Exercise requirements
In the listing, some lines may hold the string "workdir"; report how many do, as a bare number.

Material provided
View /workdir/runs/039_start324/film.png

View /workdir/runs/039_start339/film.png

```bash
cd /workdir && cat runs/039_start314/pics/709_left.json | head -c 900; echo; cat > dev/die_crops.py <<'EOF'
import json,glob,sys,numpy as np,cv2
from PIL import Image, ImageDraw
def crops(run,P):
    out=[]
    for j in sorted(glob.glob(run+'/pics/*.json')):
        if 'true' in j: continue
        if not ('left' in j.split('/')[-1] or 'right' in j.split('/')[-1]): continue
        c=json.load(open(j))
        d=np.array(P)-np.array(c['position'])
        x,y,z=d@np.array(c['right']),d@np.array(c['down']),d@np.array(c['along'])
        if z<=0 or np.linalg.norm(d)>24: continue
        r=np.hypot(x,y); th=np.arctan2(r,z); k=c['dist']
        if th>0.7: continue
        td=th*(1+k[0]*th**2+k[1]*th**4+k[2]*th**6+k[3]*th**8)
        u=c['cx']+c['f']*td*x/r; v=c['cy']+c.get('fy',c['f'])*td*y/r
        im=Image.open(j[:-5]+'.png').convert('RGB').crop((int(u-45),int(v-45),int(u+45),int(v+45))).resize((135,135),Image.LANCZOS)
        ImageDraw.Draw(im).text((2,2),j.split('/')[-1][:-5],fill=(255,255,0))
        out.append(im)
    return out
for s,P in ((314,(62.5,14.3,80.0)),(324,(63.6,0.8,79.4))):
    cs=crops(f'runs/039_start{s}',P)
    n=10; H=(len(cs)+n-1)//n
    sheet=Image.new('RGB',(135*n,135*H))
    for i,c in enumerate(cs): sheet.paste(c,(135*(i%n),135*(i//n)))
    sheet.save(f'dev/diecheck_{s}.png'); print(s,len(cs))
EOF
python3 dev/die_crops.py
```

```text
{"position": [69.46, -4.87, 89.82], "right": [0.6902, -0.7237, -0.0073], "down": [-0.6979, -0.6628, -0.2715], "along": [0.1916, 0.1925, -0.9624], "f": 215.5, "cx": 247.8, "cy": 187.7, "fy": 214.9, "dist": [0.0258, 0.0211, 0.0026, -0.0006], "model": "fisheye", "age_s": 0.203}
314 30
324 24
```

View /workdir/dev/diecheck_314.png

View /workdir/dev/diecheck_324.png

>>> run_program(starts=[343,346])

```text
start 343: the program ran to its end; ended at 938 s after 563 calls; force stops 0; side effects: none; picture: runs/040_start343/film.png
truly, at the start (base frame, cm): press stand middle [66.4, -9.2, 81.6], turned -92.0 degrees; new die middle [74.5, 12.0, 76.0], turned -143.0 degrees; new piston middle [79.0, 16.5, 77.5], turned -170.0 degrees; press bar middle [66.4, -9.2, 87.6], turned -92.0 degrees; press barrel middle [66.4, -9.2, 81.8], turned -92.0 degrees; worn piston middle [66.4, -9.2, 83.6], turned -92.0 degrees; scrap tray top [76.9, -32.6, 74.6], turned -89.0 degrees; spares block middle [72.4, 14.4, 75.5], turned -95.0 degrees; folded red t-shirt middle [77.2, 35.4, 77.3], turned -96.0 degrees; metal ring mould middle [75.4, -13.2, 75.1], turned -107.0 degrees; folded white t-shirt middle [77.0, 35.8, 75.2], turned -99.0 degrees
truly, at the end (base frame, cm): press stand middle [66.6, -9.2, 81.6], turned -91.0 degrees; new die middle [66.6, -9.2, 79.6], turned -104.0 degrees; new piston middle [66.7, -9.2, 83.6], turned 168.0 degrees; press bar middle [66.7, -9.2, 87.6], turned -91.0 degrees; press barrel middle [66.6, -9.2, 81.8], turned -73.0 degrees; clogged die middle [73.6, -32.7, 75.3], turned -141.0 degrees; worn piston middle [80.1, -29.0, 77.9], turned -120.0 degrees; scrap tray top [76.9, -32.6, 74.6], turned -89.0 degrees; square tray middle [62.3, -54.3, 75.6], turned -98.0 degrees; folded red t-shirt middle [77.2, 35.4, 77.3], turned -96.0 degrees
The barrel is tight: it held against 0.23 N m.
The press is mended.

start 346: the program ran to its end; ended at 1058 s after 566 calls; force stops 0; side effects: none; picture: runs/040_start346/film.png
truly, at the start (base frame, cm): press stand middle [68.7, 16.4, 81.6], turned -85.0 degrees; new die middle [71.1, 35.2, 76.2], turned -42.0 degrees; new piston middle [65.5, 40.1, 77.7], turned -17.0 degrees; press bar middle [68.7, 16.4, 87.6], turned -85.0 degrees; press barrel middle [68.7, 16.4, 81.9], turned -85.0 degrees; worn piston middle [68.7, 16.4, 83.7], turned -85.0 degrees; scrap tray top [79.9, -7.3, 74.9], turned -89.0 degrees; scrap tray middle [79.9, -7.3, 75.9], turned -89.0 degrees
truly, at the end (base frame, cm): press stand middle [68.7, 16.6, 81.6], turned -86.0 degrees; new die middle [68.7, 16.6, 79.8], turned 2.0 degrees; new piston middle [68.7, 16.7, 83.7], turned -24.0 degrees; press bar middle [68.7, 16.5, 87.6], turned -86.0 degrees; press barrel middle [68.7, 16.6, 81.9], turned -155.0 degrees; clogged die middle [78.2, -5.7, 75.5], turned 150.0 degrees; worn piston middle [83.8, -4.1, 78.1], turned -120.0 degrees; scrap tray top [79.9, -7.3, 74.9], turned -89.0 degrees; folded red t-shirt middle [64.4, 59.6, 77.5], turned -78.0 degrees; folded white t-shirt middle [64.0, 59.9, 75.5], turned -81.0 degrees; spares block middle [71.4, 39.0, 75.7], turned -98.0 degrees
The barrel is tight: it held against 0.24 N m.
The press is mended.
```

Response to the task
5